In a photo taken shortly after their release by Hamas, five men looking weary and a little dishevelled hold up Thai flags for the camera.
After more than 15 months being held hostage, five Thai nationals – Sarusak Rumnao, Watchara Sriaoun, Sathian Suwannakham, Pongsak Thaenna, and Bannawat Saethao – were released on Thursday under the terms of a ceasefire deal between the militant group and Israel.
The handover in Gaza’s Khan Younis was chaotic as hundreds of people flocked to witness the five men, along with three Israeli hostages, leave the Gaza Strip.
But as the five Thai hostages stepped off a military helicopter and entered a hospital outside Tel Aviv, doctors and nurses cheered.

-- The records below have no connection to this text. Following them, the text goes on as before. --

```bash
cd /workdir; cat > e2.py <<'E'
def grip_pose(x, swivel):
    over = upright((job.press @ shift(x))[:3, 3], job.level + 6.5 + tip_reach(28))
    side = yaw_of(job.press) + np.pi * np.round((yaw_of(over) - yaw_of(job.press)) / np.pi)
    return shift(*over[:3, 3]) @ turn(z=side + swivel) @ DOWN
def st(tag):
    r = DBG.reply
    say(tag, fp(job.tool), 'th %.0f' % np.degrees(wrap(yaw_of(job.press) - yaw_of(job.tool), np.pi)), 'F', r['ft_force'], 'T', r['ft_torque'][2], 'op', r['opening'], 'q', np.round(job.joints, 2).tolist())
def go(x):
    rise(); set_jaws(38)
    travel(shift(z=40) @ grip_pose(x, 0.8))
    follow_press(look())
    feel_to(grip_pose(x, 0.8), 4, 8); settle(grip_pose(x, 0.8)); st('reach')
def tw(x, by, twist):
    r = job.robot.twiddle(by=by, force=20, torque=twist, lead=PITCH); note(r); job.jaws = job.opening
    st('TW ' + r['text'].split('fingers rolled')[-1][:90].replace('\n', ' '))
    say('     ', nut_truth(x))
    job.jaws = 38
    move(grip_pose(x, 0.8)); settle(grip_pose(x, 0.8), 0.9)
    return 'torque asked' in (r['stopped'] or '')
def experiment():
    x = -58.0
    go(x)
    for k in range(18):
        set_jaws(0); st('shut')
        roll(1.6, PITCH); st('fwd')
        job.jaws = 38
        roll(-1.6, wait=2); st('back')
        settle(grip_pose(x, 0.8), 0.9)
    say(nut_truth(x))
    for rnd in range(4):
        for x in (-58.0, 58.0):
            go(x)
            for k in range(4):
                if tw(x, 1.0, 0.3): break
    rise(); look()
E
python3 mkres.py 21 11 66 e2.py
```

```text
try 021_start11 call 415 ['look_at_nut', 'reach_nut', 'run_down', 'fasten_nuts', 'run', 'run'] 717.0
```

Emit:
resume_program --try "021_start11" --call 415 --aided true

“Soon they will return to their families,” read a social media post by the Thai embassy in Israel.
Thousands of miles away in Thailand, their families wept tears of joy. “I was so happy that I could not eat anything. His father brought some food to me but I did not want to eat at all,” Surasak’s mother Khammee told The Associated Press, adding she thought that her son looked pale and puffy.
“It is confirmed, my son did not die. Thank you, God,” Watchara’s mother Sriaoun told AFP. “I will hug him when I see him. I want to see if his health is OK, I am worried about his health,” she added between sobs.
Watch moreThai hostages released by Hamas: A diplomatic success story
Doctors on Thursday said the men, all in their 20s and 30s, were in “fair” health, but had vitamin D deficiencies as they had been largely held underground and were not exposed to sunlight for extended periods of time.
During their time as hostages, they were fed “mainly pita bread and little protein dishes and vegetables”, and experienced some periods of extreme hunger, the director of Shamir Medical Center, Dr. Osnat Levtzion-Korach, told Israeli news source Haaretz. “Despite the hardships they endured, their mood is fine,” he added.
The five will now spend a few days undergoing medical tests and recuperating.
Foreign labour
Of the 31 Thai nationals taken hostage by Hamas in their October 7 attack, 23 were released in November 2023, one is still being held hostage, and two died, bringing the total death toll for Thai nationals during the Israel-Hamas conflict to 46.
All belonged to a community of around 30,000 Thai agricultural labourers working in Israel on short-term labour visas.
Many of these workers come from Thailand’s poorer regions, such as the northeast, and move to Israel for financial reasons. There, working on farms such as banana plantations they can earn around $1000 USD per month compared to less than $200 at home.
But most still earn relatively low wages by Israeli standards and often work in poor conditions, as they are unable to speak the local language.
A 2015 report from Human Rights Watch said Thai workers were often “paid salaries significantly below the legal minimum wage, forced to work long hours in excess of the legal maximum, subjected to unsafe working conditions and denied their right to change employers”.
Many also unwittingly work in danger zones. A 2020 report from Israeli labour rights organisation Kav LaOved noted that, near the Gaza Strip, Thai labourers could be “sent to work in the fields during times of conflict in the area, even when working in the fields is prohibited. They are not aware that they are not supposed to work as the Home Front Command’s local guidelines are published only in Hebrew.”
At the time of the Hamas attack, many Thai workers were living in compounds on the outskirts of southern Israeli kibbutzim and towns that were overrun by militants. Dozens were killed, despite not being Israeli targets.
“The Thai workers are innocent. They are not involved in politics, they have nothing to do with anyone’s conflict… they were just there to earn a living,” said Thailand’s Deputy Prime Minister and Foreign Minister Parnpree Bahiddha-Nukara.
Returning to work
In the wake of the attack, around 7,000 Thai agricultural workers were quickly repatriated, but numbers have since crept back up again. Israel is keen to welcome back its Thai workforce – which it used to replace its reliance on Palestinian labour after the 1987 Intifada – and pledged in January to open up visas for thousands more workers.
In July 2024, the Thai government also gave the green light for 309 workers to travel to Israel and work in designated safe zones, with the expectation that numbers would grow to 10,000 over the next year.
As of Thursday, there were more than 38,000 Thai workers in Israel, Thailand’s ambassador to Israel said.
Some, such as Jakkrit Noiphoothorn, also known as Thon, returned to Israel despite witnessing the October 7 attacks in person.
His employer Michael Huller, who also survived the attack, told The Times of Israel: “Thon came back because he has to make money and he still has his five-year visa. The king paid for a ticket home, so he went home to visit. And then he came back.”